We do hope that the government understands the critical importance of diesel to Nigeria’s economy especially at a period that it seems that the government has given up on electricity generation? The cost and availability of diesel has implications on production, distribution and prices of goods in the market. For instance, trucks that supply fuel and food items to the nooks and crannies of the country do so with the aid of diesel. Therefore, even the availability of fuel in filling stations is affected by the availability of diesel. Despite the provision for equalization fund, the current fuel scarcity in Abuja, Nigeria’s Federal Capital Territory may be linked to the availability of diesel, because the equalization policy is a fertile ground for corruption. We are sure that the government understands that this forms part of the reasons for the diversion of tankers laden with petrol meant for some hard-to-reach States to nearby States. Our investigation also seems to suggests that some petrol tanker explosions or fire are linked to this same phenomenon.
On the other hand, the hyperinflation Nigeria is facing is attributable to the value of the Naira to the Dollar. Available data from the Nigerian Bureau of Statistics (NBS) reveals that Nigeria’s inflation rate currently stands at 17.71 percent from 16.82 percent in April. It is therefore worrisome that the country has been experiencing double digit inflation since 2016 which has amounted to a steady rise in the cost of goods in the market.
In addition to the exchange rate that affects the prices of commodities, the cost of fueling the production of goods and services is embedded in the prices of products in the market. Thus, where the consuming public who are mostly affected by high prices are not able to patronize some products as a result cost, the organizations that could not cope with this trend have either folded up or drifted to other countries, with the implication that the government suffers losses in form of tax. It is a circle.
It is in view of the foregoing that, we believe that, the introduction of special tax for cigarette, sugar sweetened beverages and alcohol is needless. Increment in tax cannot be justified at a time citizens are grappling with high cost of living. The argument in support of such high tax regime predicts a reduction in the consumption of such products and by implication mitigation of their harmful effects on consumers, especially as it affects obesity and diabetes. We wonder the rationale behind government’s support for the production, importation or distribution of a product considered harmful to its citizens and then a turn around to discourage its patronage. Such tax regime is ill conceived because hike in prices has never been a deterrent for addiction. A typical example is the ban on tramadol and the high price its illegal sale attracts. It is still in high demand among the youths.

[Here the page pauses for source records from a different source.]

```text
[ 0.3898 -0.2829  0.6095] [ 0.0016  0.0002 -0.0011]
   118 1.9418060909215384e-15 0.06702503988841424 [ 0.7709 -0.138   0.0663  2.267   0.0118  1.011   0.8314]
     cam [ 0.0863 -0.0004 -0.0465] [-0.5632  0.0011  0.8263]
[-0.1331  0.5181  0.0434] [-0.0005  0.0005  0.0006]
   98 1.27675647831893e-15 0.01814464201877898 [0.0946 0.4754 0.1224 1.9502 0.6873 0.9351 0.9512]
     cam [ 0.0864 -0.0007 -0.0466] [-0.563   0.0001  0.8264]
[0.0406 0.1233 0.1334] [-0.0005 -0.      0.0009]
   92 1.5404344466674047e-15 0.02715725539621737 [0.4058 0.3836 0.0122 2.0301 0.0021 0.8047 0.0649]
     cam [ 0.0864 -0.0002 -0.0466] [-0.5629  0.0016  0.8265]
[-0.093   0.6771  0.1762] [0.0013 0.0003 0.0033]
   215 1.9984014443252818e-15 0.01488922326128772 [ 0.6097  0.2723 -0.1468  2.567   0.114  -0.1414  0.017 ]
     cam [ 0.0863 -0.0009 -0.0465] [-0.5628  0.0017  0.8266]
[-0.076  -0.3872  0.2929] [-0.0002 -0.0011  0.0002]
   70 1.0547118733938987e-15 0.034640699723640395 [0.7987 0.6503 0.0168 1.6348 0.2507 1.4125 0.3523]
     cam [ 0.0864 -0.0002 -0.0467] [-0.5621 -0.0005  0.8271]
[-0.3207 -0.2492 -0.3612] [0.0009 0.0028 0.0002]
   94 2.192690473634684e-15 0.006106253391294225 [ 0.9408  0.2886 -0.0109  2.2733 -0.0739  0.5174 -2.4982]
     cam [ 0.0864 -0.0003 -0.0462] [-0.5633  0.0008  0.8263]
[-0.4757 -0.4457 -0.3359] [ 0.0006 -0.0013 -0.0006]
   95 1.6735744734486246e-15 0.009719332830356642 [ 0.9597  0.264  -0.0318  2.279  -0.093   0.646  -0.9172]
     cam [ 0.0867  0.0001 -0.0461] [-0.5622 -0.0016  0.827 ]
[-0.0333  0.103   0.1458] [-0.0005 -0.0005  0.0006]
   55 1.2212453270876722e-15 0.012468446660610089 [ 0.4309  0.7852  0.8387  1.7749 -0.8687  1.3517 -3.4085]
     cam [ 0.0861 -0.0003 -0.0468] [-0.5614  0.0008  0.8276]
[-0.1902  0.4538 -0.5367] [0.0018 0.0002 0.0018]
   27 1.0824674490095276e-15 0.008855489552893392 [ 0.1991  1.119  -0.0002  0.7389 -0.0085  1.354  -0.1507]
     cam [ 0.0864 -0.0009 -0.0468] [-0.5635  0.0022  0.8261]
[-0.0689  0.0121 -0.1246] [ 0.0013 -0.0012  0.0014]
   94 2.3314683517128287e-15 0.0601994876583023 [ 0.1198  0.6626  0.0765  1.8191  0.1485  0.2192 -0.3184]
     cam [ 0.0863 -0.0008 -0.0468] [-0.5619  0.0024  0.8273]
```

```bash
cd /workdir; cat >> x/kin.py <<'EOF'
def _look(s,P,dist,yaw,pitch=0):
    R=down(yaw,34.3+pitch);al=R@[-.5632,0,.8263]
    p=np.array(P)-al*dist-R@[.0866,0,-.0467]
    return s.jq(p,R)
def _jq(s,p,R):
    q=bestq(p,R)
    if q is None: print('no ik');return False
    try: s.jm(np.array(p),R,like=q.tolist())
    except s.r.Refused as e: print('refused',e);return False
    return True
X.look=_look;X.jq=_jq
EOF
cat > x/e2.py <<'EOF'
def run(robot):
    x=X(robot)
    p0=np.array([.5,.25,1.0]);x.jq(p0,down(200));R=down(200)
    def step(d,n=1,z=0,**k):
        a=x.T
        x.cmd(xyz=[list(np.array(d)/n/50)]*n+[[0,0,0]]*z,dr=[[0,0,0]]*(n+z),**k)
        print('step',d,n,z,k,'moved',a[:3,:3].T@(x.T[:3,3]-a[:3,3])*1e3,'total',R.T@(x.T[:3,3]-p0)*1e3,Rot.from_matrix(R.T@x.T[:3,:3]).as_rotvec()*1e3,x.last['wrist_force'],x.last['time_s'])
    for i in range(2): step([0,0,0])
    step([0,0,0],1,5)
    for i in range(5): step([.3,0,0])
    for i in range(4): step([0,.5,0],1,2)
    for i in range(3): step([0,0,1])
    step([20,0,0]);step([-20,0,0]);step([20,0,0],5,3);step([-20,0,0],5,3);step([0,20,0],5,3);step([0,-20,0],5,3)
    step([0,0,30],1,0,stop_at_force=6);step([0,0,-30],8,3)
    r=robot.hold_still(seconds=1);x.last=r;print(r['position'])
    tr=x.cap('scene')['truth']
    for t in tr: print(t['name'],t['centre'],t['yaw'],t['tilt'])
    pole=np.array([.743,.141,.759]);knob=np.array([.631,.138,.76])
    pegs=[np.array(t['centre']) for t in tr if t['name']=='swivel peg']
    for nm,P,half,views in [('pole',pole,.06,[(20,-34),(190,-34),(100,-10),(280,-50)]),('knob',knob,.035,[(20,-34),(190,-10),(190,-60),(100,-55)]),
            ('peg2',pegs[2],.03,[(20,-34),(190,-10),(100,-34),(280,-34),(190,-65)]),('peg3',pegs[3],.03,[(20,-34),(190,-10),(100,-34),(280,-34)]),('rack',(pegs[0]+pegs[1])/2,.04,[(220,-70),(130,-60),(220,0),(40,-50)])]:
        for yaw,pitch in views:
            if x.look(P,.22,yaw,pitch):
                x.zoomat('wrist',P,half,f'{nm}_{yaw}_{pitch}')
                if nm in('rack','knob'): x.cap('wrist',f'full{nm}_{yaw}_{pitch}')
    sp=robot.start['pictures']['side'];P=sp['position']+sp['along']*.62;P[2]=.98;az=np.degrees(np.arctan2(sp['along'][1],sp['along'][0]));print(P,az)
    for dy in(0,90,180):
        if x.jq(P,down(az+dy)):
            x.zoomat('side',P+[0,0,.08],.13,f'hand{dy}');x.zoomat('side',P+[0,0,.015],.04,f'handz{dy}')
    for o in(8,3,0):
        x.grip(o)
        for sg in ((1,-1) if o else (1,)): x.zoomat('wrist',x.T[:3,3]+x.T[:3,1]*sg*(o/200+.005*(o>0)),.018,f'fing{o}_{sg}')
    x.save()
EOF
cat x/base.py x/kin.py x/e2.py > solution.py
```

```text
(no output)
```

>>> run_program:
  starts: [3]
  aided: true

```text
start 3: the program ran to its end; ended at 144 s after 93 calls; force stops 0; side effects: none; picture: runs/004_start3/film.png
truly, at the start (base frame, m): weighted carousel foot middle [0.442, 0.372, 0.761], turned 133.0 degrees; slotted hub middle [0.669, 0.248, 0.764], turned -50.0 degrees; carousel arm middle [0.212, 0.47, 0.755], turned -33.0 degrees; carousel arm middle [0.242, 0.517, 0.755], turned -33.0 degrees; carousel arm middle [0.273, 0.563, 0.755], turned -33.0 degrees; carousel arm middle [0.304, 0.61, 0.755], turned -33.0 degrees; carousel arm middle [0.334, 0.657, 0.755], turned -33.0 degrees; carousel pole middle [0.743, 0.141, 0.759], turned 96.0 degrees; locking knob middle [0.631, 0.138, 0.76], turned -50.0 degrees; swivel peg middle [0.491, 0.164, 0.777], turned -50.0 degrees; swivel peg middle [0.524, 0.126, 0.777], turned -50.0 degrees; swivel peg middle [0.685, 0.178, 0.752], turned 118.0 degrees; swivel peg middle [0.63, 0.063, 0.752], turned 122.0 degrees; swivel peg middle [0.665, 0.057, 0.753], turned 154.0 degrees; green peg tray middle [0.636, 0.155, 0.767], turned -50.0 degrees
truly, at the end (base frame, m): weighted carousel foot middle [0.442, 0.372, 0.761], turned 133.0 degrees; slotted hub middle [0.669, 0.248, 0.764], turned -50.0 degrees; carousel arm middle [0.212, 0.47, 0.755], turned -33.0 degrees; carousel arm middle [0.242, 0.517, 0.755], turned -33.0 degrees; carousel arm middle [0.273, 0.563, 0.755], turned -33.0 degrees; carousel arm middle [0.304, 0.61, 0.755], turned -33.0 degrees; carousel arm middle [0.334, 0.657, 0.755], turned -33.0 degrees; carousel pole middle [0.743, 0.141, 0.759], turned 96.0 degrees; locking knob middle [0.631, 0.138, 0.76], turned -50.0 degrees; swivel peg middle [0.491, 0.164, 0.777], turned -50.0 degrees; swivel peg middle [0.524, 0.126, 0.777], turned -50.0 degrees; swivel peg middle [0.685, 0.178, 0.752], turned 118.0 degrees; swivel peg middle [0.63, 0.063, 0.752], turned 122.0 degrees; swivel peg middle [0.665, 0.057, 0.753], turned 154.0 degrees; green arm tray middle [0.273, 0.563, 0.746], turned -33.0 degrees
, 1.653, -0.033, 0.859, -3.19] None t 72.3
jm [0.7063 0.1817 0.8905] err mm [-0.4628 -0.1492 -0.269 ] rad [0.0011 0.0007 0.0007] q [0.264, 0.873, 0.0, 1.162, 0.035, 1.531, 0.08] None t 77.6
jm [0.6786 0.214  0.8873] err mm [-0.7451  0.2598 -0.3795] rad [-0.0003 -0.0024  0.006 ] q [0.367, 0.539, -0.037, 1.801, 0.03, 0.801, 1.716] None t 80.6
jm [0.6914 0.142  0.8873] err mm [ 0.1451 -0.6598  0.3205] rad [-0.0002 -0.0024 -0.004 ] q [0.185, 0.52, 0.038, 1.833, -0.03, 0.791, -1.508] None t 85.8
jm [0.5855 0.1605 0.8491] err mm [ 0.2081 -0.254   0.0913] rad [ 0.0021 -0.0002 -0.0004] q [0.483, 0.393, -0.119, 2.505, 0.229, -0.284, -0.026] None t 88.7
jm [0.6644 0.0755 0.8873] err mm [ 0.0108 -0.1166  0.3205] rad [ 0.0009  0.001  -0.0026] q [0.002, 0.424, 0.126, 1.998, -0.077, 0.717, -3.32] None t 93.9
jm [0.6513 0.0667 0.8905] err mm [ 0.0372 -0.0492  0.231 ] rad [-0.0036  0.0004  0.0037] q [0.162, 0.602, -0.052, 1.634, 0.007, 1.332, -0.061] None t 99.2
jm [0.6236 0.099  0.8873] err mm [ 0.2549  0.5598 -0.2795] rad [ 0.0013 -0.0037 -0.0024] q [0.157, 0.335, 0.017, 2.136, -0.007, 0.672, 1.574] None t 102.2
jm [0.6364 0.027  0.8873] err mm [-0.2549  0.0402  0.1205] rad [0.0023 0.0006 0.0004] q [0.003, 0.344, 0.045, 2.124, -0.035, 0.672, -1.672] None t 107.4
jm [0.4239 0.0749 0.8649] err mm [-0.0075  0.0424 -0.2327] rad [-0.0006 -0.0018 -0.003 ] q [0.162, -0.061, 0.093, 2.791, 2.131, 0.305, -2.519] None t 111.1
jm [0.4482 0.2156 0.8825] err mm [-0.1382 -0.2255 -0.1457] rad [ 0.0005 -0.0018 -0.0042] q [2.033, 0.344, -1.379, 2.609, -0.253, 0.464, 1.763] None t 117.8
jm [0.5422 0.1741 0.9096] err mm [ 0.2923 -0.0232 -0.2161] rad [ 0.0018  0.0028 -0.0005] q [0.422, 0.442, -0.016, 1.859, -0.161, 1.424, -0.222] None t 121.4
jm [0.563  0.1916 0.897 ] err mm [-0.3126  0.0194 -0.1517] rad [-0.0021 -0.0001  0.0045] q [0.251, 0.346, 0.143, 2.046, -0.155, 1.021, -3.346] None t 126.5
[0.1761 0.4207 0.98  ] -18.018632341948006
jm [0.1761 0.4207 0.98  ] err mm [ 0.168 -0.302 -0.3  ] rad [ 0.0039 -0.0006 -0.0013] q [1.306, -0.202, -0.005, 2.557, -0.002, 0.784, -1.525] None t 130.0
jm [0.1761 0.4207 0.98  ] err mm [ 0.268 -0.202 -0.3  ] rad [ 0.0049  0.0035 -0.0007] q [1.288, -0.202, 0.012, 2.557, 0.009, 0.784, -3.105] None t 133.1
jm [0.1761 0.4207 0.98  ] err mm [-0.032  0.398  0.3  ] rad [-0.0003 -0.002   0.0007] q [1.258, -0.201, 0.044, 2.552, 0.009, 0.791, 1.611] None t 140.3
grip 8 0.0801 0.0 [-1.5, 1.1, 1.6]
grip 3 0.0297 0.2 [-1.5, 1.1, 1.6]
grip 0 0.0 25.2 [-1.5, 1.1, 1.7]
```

Prime Business Africa believes that the main purpose of government is to make life easier for the citizens. A thinking government will therefore create employment by creation of industries or a conducive atmosphere for businesses to thrive and not the reverse.
As a critical economic factor, the government must watch the skyrocketing price of diesel. The geometric rate at which it increases means that economic activities can be jeopardized. That is, when the situation becomes unbearable as it has become, it’s either companies can’t produce, or they produce what the masses cannot afford. On this note, the government must rethink the deregulation of diesel in order to ensure that it is available and affordable to users.